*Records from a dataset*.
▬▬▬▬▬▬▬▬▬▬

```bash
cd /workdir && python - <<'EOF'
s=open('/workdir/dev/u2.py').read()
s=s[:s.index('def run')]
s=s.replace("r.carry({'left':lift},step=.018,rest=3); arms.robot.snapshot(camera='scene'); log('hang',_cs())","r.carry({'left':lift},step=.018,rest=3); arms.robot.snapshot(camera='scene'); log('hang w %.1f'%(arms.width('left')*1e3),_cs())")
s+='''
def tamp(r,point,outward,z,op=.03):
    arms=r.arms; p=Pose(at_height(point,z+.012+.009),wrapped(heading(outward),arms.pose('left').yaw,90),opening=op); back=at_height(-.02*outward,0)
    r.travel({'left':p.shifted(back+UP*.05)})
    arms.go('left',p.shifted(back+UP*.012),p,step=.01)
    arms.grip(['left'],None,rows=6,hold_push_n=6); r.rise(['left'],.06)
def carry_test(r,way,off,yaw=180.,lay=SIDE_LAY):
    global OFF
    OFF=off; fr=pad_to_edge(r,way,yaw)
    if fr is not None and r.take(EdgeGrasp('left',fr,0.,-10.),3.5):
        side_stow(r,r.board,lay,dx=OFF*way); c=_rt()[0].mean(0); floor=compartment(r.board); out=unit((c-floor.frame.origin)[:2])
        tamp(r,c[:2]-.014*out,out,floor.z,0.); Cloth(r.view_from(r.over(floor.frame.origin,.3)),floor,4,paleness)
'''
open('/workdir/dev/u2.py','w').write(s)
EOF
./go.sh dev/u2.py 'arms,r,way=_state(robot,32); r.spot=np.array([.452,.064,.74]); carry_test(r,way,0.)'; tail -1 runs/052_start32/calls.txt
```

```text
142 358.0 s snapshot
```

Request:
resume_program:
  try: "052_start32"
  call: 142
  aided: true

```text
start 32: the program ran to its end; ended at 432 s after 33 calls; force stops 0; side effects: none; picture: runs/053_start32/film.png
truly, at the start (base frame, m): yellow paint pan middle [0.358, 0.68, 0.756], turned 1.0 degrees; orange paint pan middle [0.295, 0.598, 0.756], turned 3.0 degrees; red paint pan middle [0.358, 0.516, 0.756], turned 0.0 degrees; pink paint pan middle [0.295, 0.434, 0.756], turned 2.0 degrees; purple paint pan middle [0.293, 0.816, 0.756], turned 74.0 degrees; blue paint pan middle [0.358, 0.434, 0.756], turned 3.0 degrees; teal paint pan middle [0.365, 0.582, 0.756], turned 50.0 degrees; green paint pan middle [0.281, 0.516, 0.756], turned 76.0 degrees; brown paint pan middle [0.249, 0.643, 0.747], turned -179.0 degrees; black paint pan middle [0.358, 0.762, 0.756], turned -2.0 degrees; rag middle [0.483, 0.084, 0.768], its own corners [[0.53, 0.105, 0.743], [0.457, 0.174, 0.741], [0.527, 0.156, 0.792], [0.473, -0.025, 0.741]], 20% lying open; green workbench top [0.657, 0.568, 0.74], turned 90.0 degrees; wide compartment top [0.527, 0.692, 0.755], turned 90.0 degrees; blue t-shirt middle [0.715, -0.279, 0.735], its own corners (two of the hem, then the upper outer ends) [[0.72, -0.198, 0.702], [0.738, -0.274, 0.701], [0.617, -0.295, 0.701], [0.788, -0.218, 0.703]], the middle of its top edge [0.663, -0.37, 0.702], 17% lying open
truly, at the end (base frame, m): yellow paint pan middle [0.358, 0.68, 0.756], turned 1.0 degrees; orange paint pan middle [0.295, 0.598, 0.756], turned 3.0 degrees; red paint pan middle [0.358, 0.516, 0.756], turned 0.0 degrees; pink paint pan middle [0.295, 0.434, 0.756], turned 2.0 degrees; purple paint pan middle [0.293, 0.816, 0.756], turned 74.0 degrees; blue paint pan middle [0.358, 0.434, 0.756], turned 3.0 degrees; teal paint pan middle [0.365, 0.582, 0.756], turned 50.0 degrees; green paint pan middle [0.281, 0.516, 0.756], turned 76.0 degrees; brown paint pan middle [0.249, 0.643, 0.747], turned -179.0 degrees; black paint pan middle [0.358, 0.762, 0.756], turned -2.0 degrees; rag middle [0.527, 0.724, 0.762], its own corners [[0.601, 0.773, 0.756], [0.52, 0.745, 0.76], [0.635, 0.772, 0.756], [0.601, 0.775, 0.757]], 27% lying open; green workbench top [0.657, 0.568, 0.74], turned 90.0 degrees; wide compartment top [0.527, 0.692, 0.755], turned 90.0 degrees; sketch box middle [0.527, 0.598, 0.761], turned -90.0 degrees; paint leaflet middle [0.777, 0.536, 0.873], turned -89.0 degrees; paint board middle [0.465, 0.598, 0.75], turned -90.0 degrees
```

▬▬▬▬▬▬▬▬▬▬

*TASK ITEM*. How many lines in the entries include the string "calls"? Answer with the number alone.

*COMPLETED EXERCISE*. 2